I always find dealing with doctors stressful. I feel like its a battle; the Orwellian medical institution on one side trying to deny treatment and get me to bugger off and me on the other trying to persuade them of what I actually need. I'm sure most people from the UK will have some simular experience. A friend of mine recently turned to the dark side of medicine and went private to get his knee fixed. This brings me nicely to why I had to go see the doctor; for some time I'd been in manly denial about my knee getting more and more painful.
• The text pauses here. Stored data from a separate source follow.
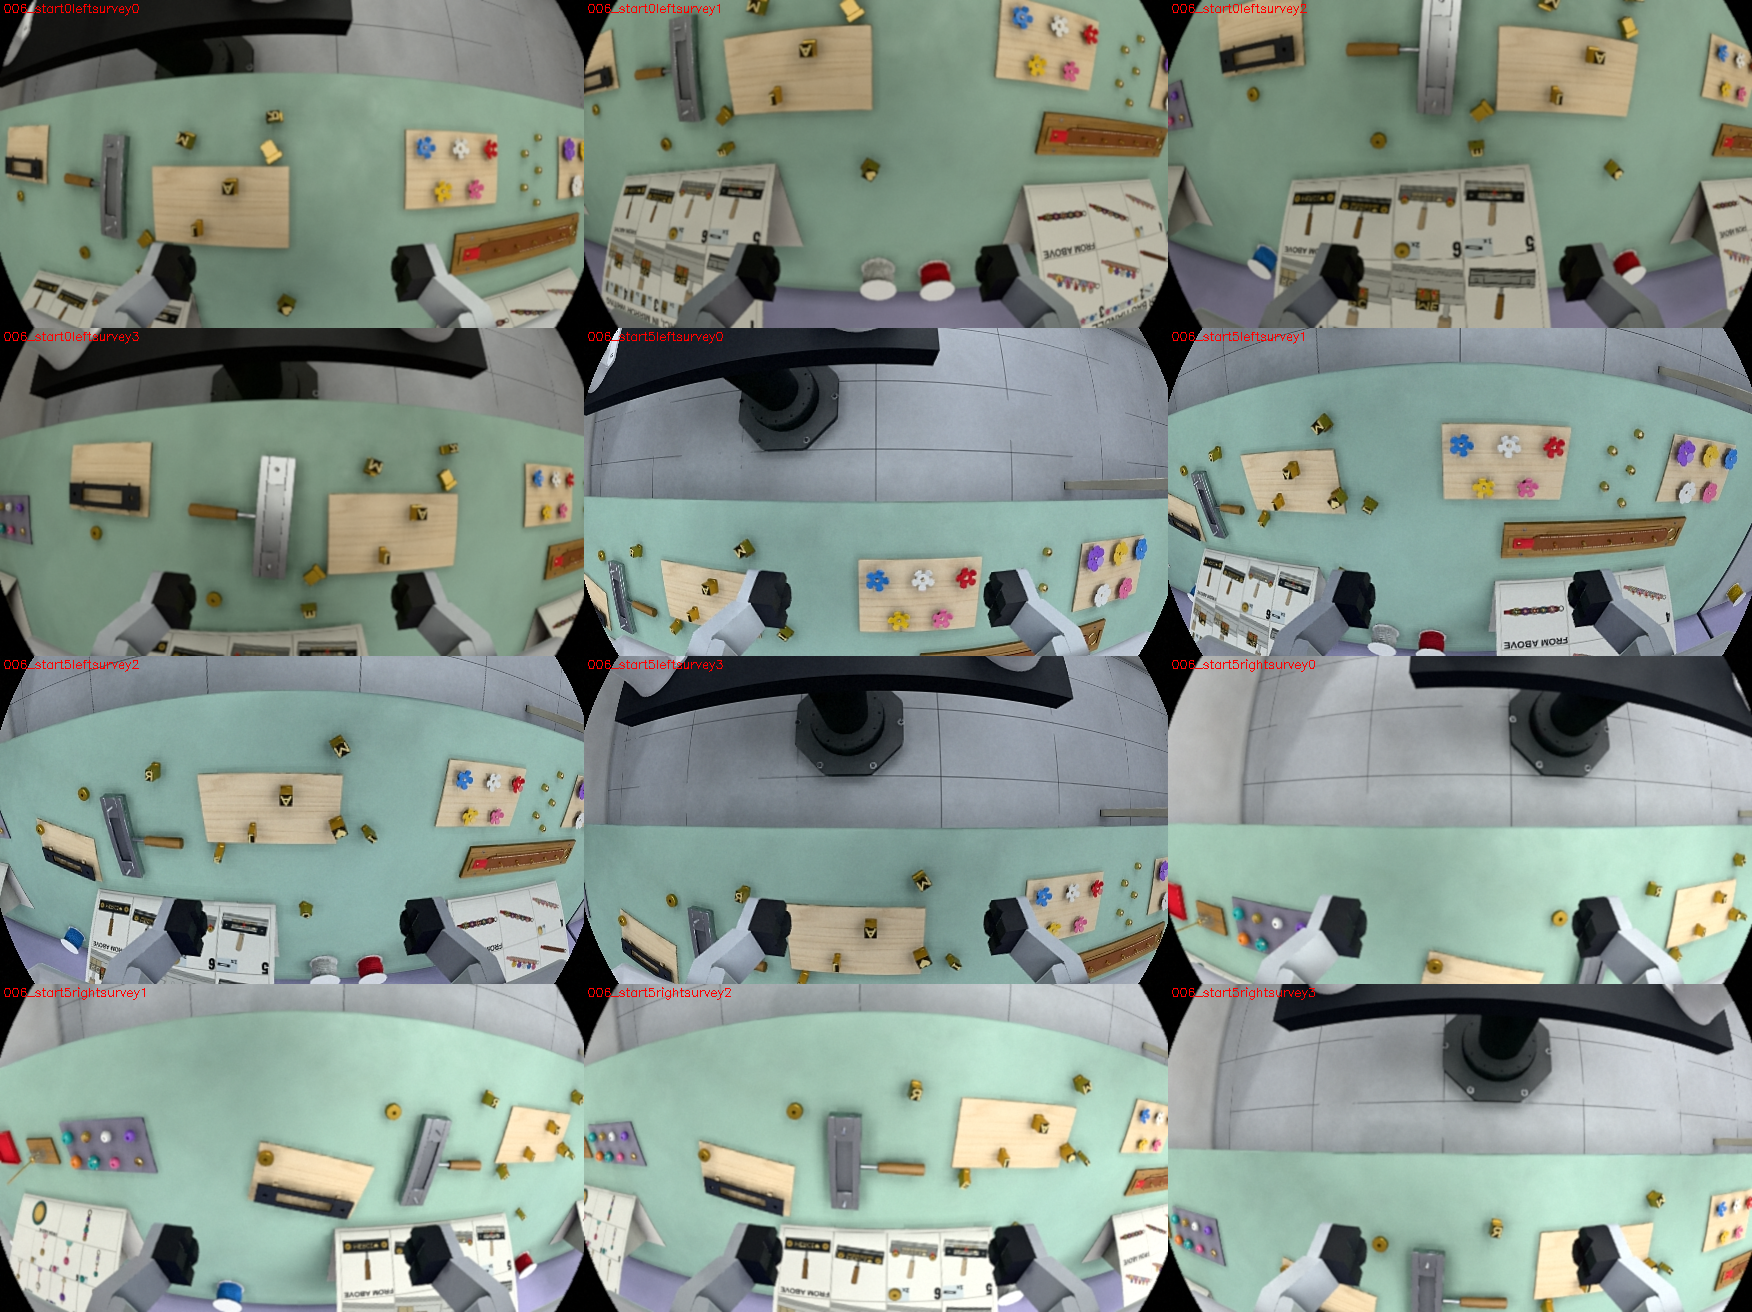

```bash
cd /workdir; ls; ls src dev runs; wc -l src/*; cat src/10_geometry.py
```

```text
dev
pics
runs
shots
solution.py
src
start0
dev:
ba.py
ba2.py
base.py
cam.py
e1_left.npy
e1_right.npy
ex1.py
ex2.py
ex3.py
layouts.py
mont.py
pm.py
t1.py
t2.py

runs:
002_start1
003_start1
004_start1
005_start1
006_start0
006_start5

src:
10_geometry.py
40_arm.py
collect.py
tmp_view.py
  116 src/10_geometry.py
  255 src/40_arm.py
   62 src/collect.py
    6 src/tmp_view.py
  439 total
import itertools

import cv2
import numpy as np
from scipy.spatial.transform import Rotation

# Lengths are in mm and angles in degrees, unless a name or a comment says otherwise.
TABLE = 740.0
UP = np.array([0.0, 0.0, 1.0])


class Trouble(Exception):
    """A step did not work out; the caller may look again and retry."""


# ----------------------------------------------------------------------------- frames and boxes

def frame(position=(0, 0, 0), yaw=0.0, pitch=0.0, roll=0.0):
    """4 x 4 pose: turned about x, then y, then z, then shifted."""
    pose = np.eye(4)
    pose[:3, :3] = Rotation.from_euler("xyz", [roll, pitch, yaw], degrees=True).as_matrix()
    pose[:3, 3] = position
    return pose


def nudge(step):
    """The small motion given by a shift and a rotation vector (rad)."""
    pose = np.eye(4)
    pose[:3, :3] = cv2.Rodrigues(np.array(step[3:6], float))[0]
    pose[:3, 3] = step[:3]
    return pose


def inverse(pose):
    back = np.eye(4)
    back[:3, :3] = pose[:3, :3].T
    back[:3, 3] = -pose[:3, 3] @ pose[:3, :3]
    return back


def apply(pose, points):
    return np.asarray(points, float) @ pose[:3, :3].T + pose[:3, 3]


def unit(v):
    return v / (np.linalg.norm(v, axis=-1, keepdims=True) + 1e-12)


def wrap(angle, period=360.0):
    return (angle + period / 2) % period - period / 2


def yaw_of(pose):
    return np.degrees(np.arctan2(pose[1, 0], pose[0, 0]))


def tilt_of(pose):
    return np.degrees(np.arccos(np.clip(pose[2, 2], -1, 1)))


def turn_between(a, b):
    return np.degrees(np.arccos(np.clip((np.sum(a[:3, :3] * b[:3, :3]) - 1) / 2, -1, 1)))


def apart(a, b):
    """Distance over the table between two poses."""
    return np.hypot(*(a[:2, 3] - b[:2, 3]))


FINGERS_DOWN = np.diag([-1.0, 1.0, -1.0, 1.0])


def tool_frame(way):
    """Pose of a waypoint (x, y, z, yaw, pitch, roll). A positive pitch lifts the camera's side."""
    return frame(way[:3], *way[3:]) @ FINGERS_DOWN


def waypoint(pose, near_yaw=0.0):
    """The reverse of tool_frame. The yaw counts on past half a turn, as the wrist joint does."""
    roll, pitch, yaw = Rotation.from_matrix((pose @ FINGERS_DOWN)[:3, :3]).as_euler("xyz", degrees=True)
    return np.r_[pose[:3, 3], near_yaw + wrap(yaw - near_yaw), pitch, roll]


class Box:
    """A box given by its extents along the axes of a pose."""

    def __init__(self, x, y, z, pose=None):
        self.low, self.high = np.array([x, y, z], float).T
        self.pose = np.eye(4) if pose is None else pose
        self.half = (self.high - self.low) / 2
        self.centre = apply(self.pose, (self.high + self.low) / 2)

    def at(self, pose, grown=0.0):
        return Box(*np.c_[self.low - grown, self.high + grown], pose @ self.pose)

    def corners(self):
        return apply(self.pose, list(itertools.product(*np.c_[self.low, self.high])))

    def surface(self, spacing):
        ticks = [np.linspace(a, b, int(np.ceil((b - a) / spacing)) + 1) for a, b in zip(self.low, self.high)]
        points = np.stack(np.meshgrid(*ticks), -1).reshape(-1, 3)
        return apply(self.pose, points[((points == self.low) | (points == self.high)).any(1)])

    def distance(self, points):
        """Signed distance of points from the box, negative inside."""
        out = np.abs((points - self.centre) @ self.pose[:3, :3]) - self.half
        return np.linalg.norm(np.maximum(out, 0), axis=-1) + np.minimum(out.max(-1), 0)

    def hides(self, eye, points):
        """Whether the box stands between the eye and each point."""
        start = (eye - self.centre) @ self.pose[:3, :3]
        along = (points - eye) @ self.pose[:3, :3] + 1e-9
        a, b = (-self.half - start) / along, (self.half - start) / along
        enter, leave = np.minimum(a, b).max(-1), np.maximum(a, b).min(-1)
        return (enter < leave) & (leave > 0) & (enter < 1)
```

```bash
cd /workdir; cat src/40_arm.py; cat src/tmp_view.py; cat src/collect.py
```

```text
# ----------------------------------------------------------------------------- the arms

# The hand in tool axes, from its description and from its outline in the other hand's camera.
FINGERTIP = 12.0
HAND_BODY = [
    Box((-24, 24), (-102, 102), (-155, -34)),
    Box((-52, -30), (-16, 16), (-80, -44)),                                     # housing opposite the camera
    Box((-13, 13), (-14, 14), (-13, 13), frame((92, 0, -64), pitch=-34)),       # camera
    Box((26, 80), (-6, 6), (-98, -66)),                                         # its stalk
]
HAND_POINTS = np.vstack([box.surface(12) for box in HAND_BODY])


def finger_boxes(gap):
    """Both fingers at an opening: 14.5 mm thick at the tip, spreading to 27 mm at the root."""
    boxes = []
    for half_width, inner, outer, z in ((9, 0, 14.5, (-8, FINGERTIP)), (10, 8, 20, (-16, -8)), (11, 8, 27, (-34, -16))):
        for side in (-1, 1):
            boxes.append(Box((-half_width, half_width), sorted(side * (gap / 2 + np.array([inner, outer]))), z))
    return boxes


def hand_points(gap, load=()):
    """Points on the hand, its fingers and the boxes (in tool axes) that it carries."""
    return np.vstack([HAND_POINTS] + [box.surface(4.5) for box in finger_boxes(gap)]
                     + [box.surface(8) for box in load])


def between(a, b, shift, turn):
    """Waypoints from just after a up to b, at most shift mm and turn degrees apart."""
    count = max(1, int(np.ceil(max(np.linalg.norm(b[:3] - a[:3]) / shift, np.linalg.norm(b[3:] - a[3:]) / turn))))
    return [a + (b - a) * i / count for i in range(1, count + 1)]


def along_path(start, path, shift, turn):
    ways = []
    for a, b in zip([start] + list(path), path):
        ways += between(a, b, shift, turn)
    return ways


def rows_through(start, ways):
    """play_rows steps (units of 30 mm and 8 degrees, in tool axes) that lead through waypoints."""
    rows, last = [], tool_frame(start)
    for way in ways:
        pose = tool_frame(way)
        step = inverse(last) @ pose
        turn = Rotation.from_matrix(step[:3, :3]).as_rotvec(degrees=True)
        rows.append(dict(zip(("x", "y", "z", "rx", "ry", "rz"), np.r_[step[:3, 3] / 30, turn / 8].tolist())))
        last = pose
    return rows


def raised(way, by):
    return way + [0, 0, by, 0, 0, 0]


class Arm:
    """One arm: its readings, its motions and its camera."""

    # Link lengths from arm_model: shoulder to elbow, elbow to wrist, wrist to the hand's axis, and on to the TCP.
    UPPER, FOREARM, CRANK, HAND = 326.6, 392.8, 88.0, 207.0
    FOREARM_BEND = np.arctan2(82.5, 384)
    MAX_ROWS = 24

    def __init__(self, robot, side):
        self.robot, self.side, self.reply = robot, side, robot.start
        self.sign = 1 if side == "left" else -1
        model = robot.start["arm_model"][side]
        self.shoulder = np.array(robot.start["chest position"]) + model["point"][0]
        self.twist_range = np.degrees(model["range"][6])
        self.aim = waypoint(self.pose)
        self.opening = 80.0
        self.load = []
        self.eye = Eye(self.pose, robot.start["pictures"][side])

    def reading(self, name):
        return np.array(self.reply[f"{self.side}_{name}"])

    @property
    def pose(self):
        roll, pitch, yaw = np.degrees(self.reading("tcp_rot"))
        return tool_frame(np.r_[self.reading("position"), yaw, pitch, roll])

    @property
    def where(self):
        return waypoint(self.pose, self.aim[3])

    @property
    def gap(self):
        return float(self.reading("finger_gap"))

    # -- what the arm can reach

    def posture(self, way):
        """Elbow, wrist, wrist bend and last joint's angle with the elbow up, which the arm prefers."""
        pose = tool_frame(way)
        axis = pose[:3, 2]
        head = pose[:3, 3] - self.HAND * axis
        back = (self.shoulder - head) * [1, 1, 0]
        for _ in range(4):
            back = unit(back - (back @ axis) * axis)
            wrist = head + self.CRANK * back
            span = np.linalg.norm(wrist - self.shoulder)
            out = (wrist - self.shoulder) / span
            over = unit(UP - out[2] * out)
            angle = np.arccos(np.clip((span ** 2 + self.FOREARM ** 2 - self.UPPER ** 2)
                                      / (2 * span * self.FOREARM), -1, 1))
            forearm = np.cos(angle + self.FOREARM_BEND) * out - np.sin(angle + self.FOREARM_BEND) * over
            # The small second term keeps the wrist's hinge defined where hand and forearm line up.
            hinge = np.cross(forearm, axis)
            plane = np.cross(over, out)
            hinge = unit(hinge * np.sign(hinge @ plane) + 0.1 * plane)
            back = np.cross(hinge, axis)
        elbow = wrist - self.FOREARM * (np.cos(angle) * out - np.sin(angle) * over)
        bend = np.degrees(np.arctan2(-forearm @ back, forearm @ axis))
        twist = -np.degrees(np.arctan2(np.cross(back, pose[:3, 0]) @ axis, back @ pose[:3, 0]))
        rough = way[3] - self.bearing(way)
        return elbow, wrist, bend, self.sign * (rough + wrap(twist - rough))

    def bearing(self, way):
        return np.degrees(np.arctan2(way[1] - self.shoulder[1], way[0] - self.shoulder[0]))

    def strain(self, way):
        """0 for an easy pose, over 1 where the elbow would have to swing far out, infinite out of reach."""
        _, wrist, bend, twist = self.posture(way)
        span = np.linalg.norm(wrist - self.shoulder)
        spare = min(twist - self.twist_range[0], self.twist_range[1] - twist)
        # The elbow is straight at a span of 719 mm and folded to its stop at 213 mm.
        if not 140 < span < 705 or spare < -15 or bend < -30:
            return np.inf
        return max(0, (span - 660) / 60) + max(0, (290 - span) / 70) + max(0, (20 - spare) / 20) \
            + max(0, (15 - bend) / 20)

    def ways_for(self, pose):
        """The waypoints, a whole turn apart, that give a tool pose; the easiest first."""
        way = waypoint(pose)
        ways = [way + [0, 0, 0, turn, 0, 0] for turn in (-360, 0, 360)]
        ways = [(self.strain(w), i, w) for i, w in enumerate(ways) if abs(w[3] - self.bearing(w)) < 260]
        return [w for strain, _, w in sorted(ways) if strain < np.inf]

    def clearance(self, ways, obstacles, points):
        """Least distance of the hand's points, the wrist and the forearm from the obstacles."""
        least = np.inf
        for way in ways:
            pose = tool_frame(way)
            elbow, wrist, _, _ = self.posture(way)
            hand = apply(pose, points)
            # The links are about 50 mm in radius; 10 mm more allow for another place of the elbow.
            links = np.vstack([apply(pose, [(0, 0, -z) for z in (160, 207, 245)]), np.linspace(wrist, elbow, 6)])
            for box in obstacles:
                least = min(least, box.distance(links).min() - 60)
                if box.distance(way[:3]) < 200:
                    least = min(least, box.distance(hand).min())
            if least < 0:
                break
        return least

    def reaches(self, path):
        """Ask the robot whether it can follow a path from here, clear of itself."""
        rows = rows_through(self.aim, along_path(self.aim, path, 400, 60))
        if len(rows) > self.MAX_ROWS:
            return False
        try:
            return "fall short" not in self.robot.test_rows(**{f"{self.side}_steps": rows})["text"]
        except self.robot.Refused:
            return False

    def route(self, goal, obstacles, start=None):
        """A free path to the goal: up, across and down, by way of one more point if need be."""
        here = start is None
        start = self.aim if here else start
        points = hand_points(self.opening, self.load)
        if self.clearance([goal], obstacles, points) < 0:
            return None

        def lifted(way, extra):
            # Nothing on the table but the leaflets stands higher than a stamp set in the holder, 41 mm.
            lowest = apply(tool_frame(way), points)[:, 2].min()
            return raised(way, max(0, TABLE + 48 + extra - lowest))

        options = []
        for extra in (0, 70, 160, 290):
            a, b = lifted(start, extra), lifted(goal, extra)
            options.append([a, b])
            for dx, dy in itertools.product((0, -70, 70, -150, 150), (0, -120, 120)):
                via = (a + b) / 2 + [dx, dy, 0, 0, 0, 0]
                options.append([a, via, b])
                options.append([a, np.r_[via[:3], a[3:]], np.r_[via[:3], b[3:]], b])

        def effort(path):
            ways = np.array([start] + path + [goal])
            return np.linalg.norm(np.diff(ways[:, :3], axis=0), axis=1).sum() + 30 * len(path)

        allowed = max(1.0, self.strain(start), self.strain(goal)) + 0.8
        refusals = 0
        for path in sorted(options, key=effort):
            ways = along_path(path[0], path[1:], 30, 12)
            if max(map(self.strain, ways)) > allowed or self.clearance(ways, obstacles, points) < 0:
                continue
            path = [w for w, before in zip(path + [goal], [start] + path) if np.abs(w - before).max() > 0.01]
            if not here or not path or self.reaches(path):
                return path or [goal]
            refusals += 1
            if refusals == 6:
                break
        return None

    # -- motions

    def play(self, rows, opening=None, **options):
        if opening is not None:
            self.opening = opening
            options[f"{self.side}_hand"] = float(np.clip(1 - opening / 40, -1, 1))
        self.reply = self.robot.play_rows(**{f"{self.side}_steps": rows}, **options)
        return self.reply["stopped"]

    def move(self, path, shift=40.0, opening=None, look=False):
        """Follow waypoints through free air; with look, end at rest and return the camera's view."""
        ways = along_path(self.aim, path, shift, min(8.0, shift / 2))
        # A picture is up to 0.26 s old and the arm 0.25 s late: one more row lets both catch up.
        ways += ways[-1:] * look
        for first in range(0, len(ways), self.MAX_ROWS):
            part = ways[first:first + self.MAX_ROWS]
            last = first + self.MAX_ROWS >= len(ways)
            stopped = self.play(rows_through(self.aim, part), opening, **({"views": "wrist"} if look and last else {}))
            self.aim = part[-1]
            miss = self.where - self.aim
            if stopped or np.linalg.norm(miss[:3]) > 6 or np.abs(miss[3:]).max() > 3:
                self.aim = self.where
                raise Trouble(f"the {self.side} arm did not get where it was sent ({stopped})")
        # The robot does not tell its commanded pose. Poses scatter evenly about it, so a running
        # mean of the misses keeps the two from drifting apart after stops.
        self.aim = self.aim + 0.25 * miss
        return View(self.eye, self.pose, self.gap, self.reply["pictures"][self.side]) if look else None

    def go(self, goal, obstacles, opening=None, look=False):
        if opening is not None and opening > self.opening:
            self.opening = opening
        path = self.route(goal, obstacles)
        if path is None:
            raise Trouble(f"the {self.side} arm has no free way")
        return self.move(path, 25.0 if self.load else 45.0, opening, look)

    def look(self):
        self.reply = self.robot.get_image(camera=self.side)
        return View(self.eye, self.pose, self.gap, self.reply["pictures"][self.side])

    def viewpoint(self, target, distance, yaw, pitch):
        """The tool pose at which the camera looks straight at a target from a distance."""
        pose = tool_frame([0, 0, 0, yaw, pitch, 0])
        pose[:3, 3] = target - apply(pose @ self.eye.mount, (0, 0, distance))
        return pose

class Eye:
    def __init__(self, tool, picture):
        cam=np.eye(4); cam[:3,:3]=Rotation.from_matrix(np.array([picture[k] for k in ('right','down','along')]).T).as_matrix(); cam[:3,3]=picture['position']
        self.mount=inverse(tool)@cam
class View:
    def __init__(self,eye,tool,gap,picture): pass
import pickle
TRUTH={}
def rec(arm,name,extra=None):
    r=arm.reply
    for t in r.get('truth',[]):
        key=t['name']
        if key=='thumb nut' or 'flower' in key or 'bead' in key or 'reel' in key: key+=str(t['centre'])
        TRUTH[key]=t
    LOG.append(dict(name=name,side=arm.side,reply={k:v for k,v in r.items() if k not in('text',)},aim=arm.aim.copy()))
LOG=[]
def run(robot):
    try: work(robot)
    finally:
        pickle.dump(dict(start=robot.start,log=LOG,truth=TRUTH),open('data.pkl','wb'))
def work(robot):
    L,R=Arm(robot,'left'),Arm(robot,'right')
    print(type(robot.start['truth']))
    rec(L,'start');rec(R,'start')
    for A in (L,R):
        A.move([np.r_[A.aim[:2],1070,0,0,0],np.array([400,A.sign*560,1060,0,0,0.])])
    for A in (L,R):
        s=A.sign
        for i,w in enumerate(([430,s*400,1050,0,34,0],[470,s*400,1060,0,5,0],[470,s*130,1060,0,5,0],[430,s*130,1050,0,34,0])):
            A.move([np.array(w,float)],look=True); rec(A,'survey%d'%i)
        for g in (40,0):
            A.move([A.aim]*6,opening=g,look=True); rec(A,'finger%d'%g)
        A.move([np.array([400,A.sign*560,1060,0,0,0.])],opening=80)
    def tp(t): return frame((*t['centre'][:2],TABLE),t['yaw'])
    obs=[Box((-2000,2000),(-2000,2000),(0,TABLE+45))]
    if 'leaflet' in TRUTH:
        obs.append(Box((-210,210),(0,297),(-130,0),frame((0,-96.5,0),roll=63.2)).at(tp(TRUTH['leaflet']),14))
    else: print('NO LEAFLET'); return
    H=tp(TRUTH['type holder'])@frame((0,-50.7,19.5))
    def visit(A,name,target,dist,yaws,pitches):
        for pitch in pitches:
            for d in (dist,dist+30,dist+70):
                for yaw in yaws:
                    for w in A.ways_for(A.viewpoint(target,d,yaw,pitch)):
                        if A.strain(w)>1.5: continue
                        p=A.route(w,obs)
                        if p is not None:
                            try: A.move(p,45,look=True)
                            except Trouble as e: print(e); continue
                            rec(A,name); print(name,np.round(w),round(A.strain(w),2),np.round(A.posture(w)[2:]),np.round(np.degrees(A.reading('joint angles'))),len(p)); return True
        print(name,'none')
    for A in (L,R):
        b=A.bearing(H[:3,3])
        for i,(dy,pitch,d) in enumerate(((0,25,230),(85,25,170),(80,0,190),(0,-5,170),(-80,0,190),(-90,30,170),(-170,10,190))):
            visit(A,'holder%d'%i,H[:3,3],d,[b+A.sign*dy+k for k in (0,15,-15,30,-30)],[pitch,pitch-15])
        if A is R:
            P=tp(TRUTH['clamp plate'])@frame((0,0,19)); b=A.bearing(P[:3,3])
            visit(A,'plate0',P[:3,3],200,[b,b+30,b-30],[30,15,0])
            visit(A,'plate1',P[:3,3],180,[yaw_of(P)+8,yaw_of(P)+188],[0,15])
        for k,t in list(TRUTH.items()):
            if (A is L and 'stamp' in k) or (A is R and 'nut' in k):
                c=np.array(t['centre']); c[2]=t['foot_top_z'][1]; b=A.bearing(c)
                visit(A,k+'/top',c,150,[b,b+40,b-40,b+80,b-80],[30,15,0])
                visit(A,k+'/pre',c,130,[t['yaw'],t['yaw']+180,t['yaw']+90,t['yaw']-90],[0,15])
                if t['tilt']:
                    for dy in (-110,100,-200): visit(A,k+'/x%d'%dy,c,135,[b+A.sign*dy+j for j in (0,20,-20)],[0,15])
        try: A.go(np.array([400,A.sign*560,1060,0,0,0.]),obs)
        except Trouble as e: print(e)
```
I finally took notice properly when I went for a walk on the beach and it hurt. 
On arriving in Korea I found out that I had to wait to get something called an Alien Registration Card (ARC) before I could get medical treatment as my medical insurance was tied up with it. After three weeks with my card finally in hand I was ready to go to the doctors, but I was completely without a clue as to how to go about it. I was pretty convinced that this was just their first line of defence. Fortunately I was helped by the generous Amy one of the Korean teachers at the school where I work. In five short minutes she had called and booked an appointment for me.  
I arrived at the Now Hospital in Bundang and went up to the 5th floor, walked straight up to the desk, and completely missed the ticket based waiting system while getting evil looks from those waiting. Lesson learnt, there is always a ticket waiting system in Korea, banks, doctors, chemists . . . just about anywhere they can fit one it. Maybe only the British understand queuing, or not in my case.
 When the nurses called people's names that did that thing that nurses do of making every name sound the same. Now while this can be annoying in your own country it's completely confusing in another. Luckily I was the only Waygood (foreigner) in the room so the nurses recognised my name as foreign and waved me over. It was clearly time to line up the troops, the battle was nearing.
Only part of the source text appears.